As far as I know there is definitely an error on Sun's part, and you should
complain *strongly* to Sun about this. It has been pointed out many times.
But you're not stuck with this. At least on your Suns you can replace the
shared library version of libc with a version which does lookup in a *real*
services.byname map. Code to do this already exists, you can pick it up with
anonymous FTP from kaa.cs.few.eur.nl, file ~/pub/getservent.tar.Z. To use it,
you will of course have to make a new NIS map which is keyed on service name
and protocol. I have included the README file from getservent.tar.Z below.

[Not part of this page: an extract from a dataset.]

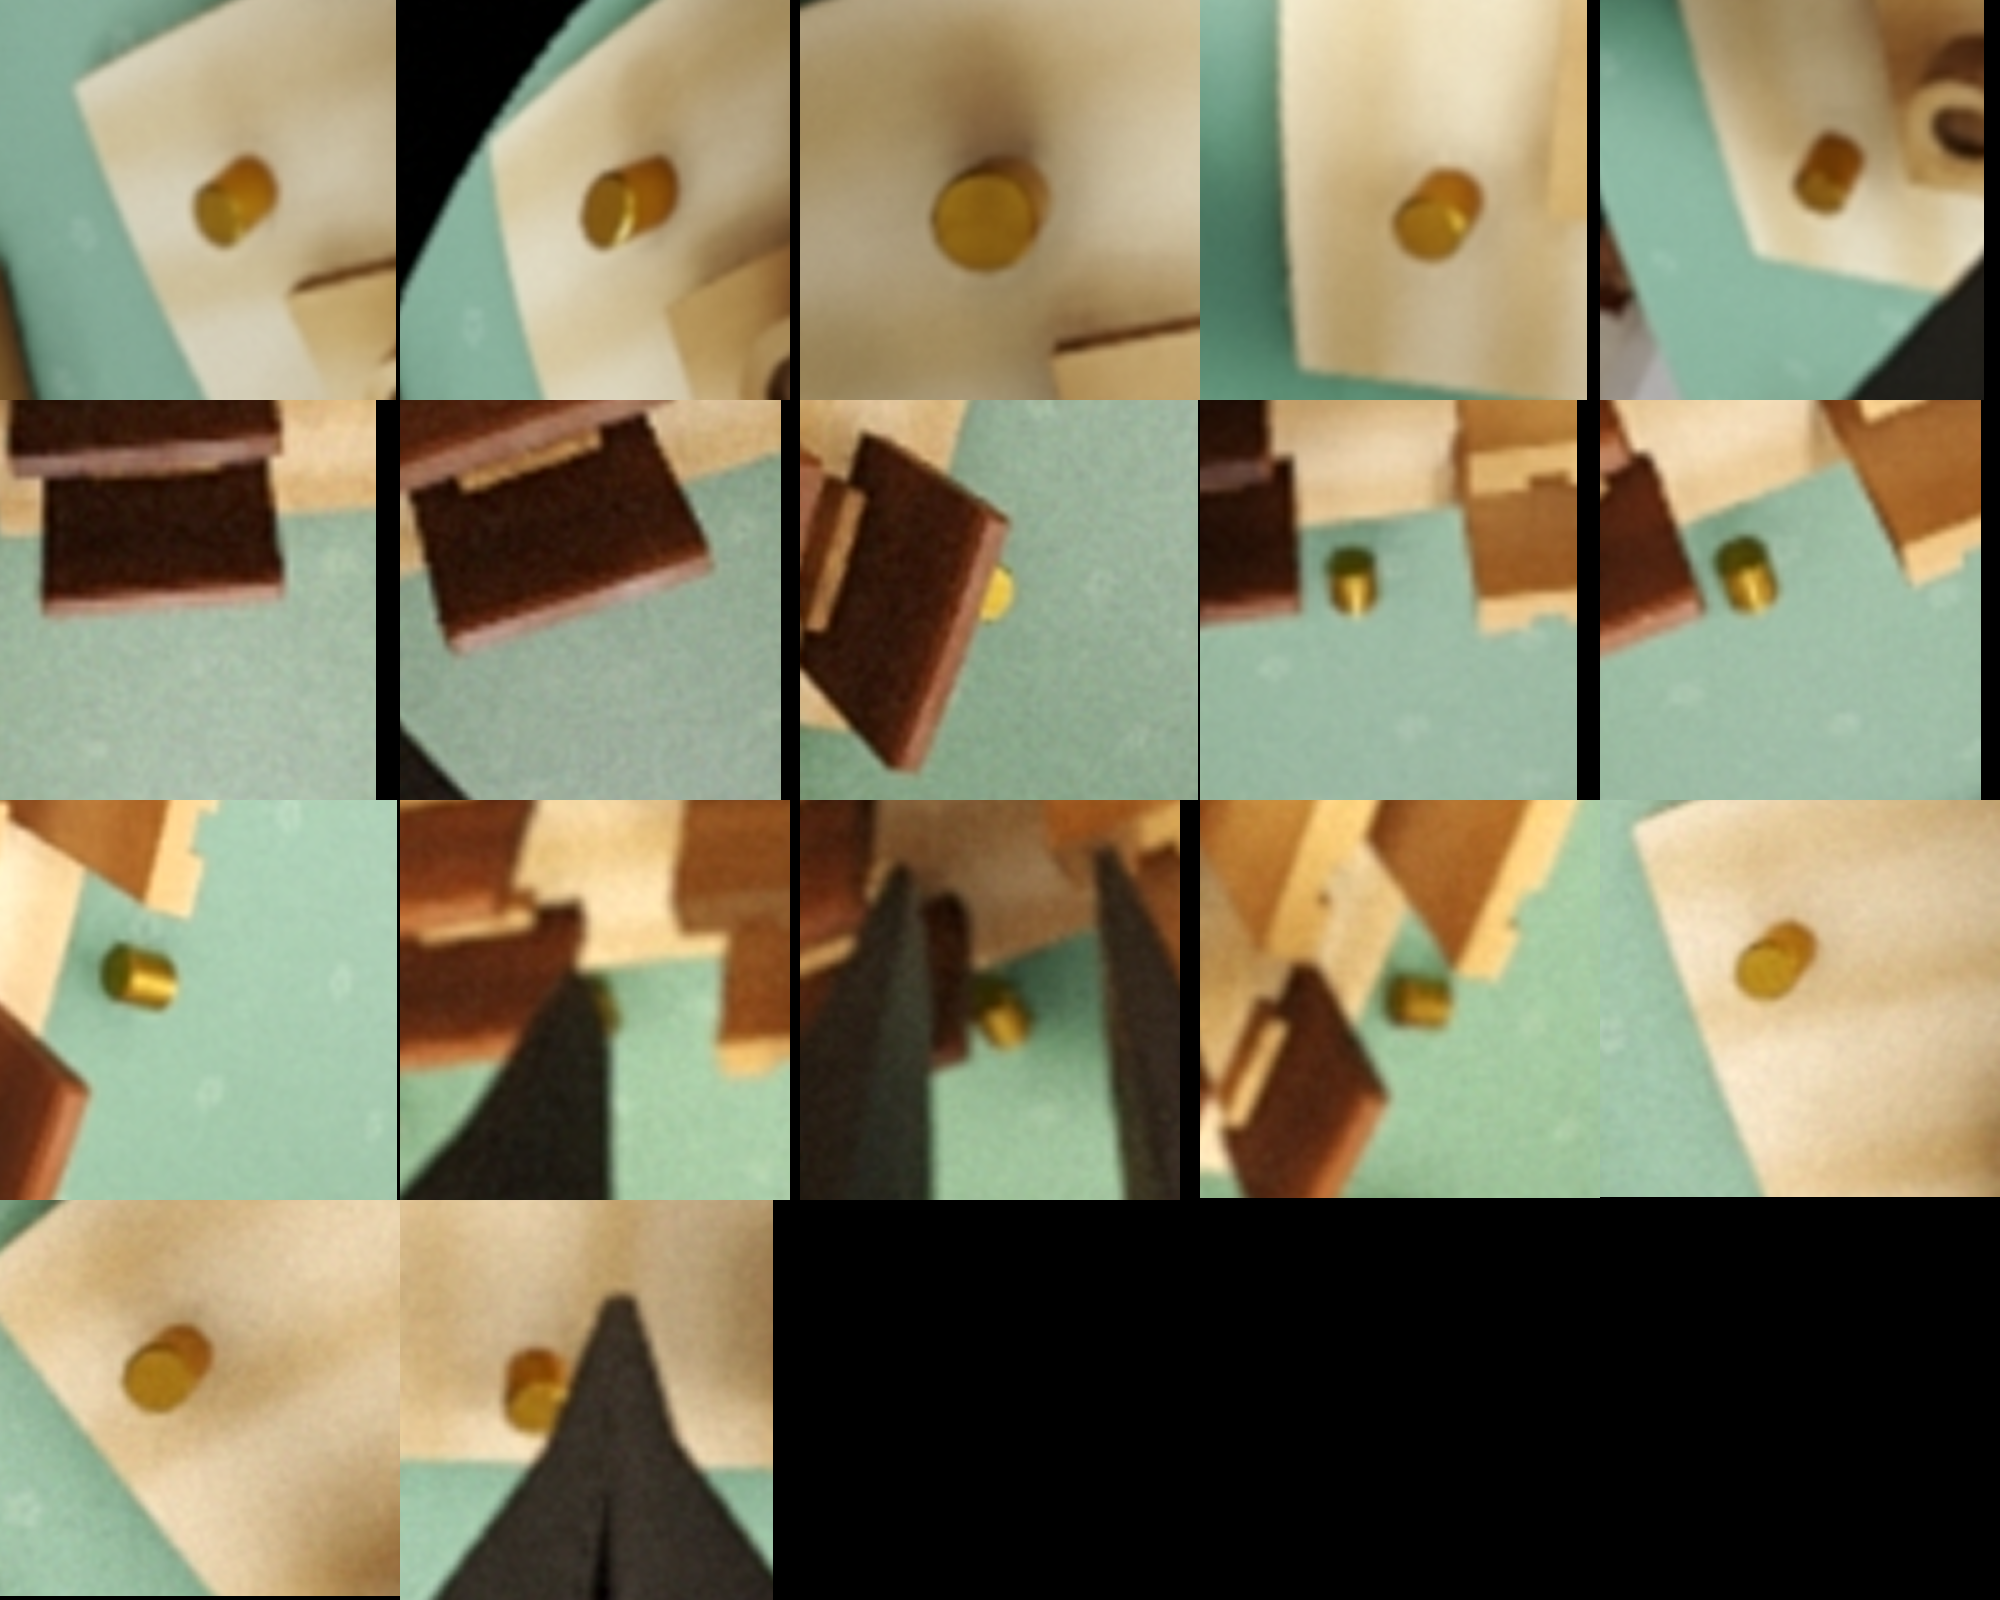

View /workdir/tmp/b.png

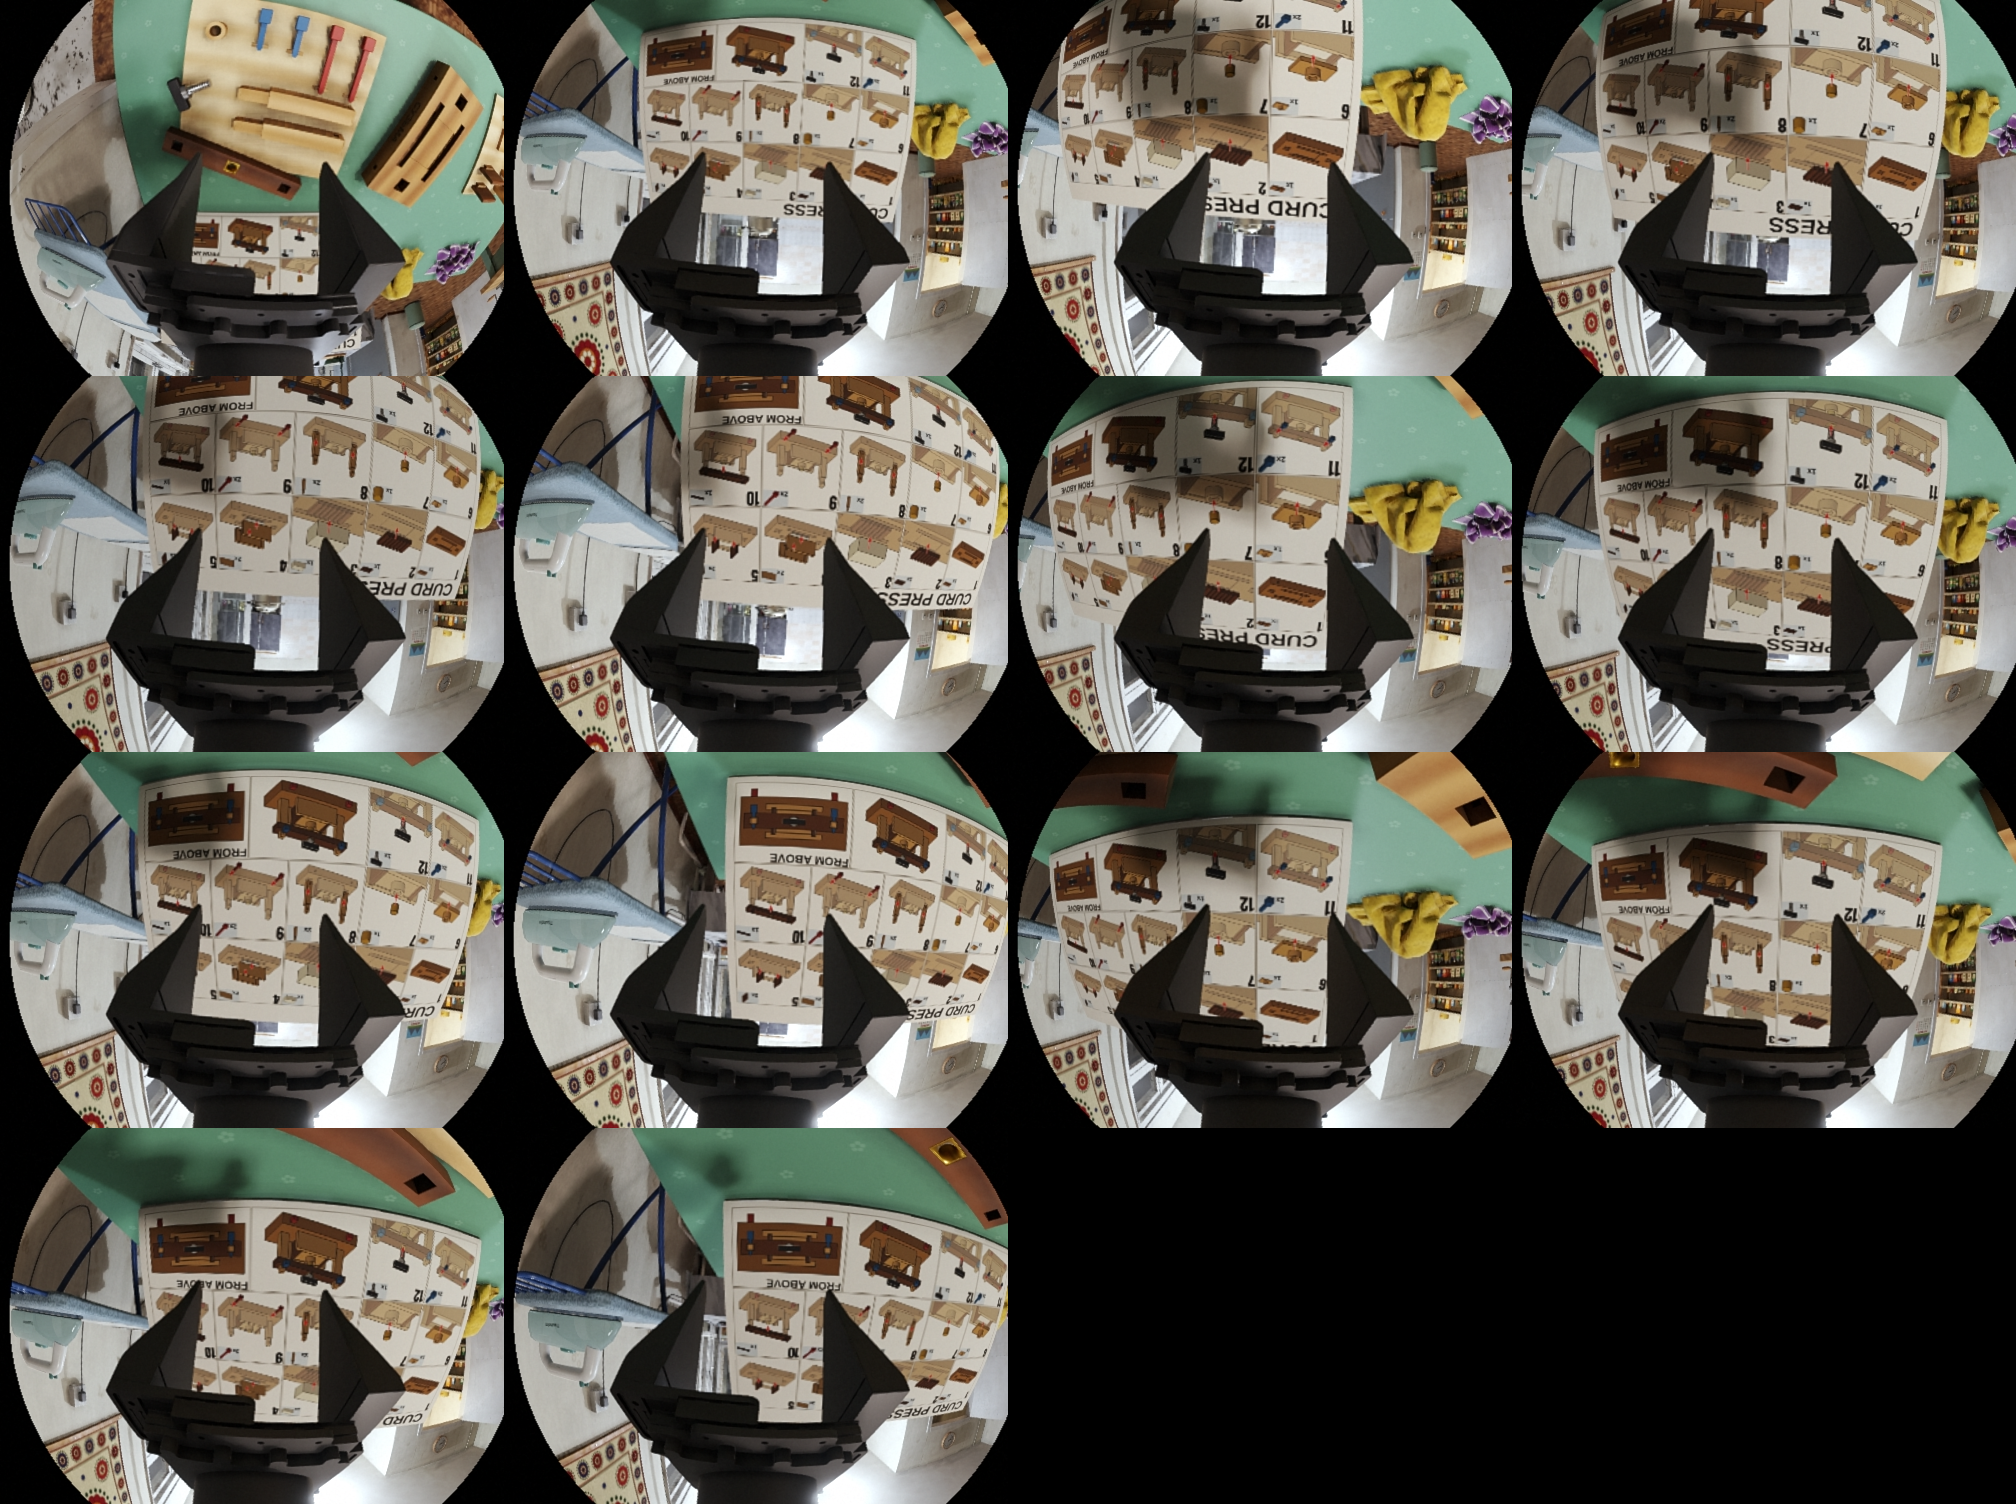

At DELAB, we run a mixed Sun/HP environment, and we cannot rebuild the shared
libraries on our HPs (wonder when HP will let us do this?). Therefore we can't
simply change the "services.byname" map to have different keys, since the code
on the HPs would be sorely confused. What I did instead was to create a new
map, called "services.byname2", which contains the *real* (keyed on name and
protocol) services map, while the original "services.byname" still exists for
compatibility with the HPs. This was an extremely simple (two line) change to
the code in getservent.c:
49,50c49,50
< #define SERVICEBYPORT "services.byport"
< #define SERVICEBYNAME "services.byname"
--- > #define SERVICEBYPORT "services.byname" > #define SERVICEBYNAME "services.byname2"On all our Suns we now use the modified libc, and it works like a charm. The reduction in network traffic to our NIS servers, for instance when restarting inetd, is dramatic.
Steinar Haug, system/networks administrator SINTEF DELAB, University of Trondheim, NORWAY Email: Steinar.Haug@delab.sintef.no, sthaug@idt.unit.no, steinar@tosca.er.sintef.no ---------------------------------------------------------------------- A replacement `getservent.c' for Sun shared standard C library.
FEATURES
o Implements *real* getservbyname() NIS maps.
o Calls to getservbyname()/getservbyport() with a wildcard protocol argument are resolved deterministically (first appropriate entry from `etc/services').
The code is based on the parsing routines from BSD sources available from several FTP sites..
INSTALLATION
Proceed to build a new libc.so as usual. Replace getservent.o from libc_pic.a with the object file generated by `cc -c -pic getservent.c'.
Replace the section in `/var/yp/Makefile' responsible for make the service NIS map with the contents of Makefile.include. Then re-make the `service' maps.
COMPATABILITY
The services.byname map will no longer be compatible with the original Sun supplied getservbyport(3) routine. getservent(3) and getservbyname(3) may still work with the library routines, albeit at a higher cost, since the new services.byname map will contain entries for all alias names also.